Emacs IPython Notebook and the shaving of a Yak

It was this week during the project pitch exercise here at the Data Science For Social Good that I fell down a rabbit hole.  I wanted to get summary statistics on foreclosures and land values for each of Chicago’s 50 wards.  Of course I was not doing that when the well known data scientist and volunteer mentor Max Shron approached me I was fiddling with my editor. He politely introduced me to the concept of a “Yak Shave.”  As the definitive source of programming slang, the Jargon file defines it:

yak

[MIT AI Lab, after 2000: orig. probably from a Ren & Stimpy episode.] Any seemingly pointless activity which is actually necessary to solve a problem which solves a problem which, several levels of recursion later, solves the real problem you’re working on.

Now there is some disagreement over whether this is a term of derision.
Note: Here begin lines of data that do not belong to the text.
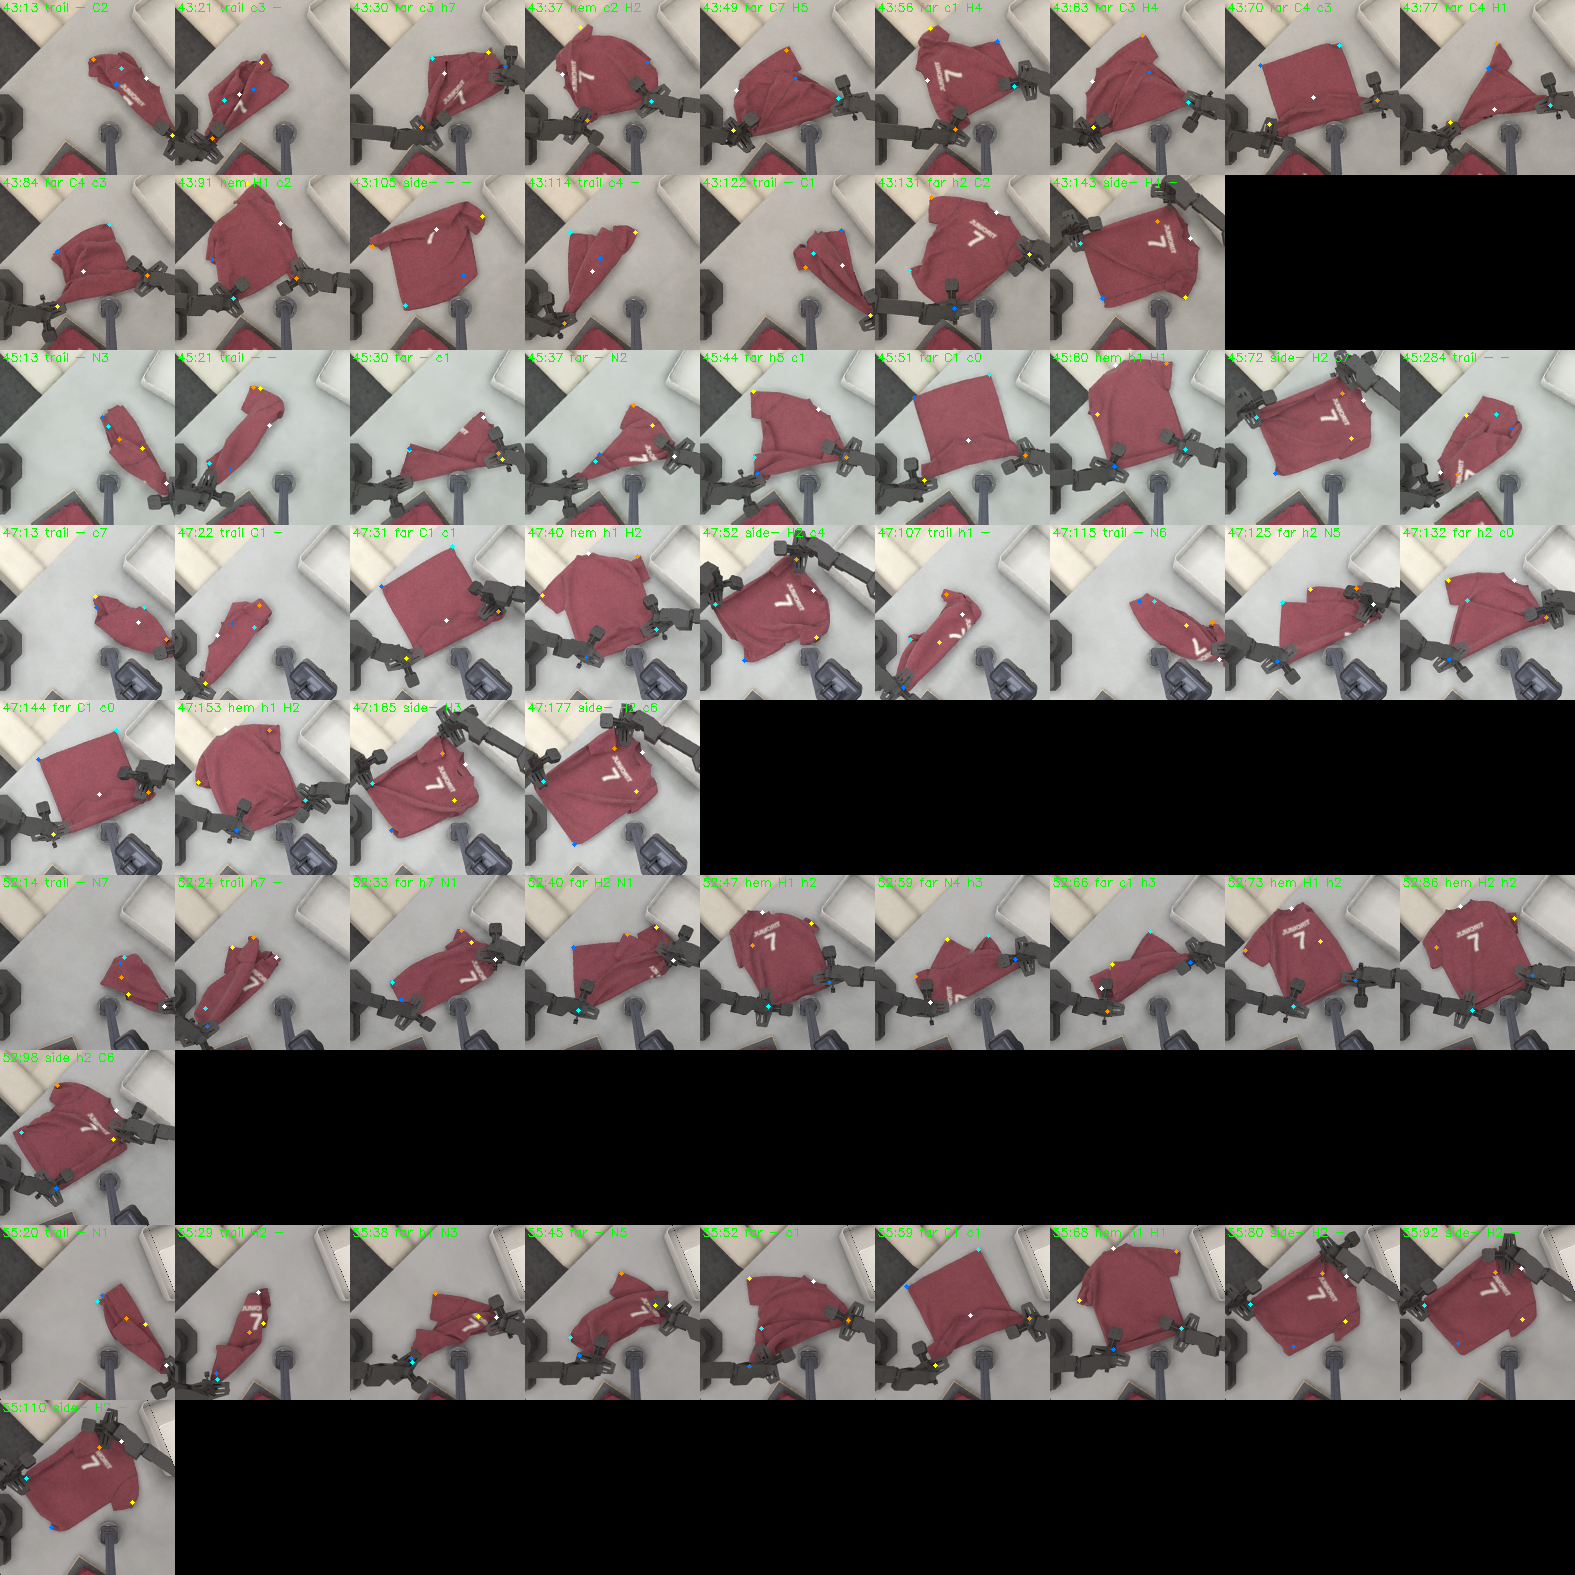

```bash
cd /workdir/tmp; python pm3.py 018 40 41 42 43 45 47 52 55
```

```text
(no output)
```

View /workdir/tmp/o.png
Wikitionary includes an alternate meaning:

The actually useless activity you do that appears important when you are consciously or unconsciously procrastinating about a larger problem.

I thought I’d get more work done if I just fixed a problem with my .emacs file, but then I spent the whole afternoon yak shaving.

gerwinski-gnu-head

This was what Max was gently chiding me for.  After all, I am a PhD student our lives are devoted to the idea of Yak Shaving, even if we don’t have a name for it.  We all want to make our projects work without admitting to our advisers that we are stuck on step 3 of our weekly 50 part research assignment.  So I put down my fiddling and went to the meeting but I did not forget about it.  The culture of our group is nothing if not polite and friendly.

Now the truth is that this piece of out is slightly over 1 GB and I could have done all of my data cleaning in R.  However we all know that Python and Pandas are the better tools and we are trying to come up to speed quickly.  (For those of us on twitter, John Myles White, has been working on the next interpreted language to enter the speed wars, Julia). This idea of yak-shaving had me giggling for an hour.  I am a recent convert to gnu/linux and  the gnu part of that partnership is FREE Software with deep collectivist roots and installation procedures reminiscent of Dostoevsky novel if it works or years in Gulag if they don’t.  Their GNU mascot looks like a close relative of the Yak.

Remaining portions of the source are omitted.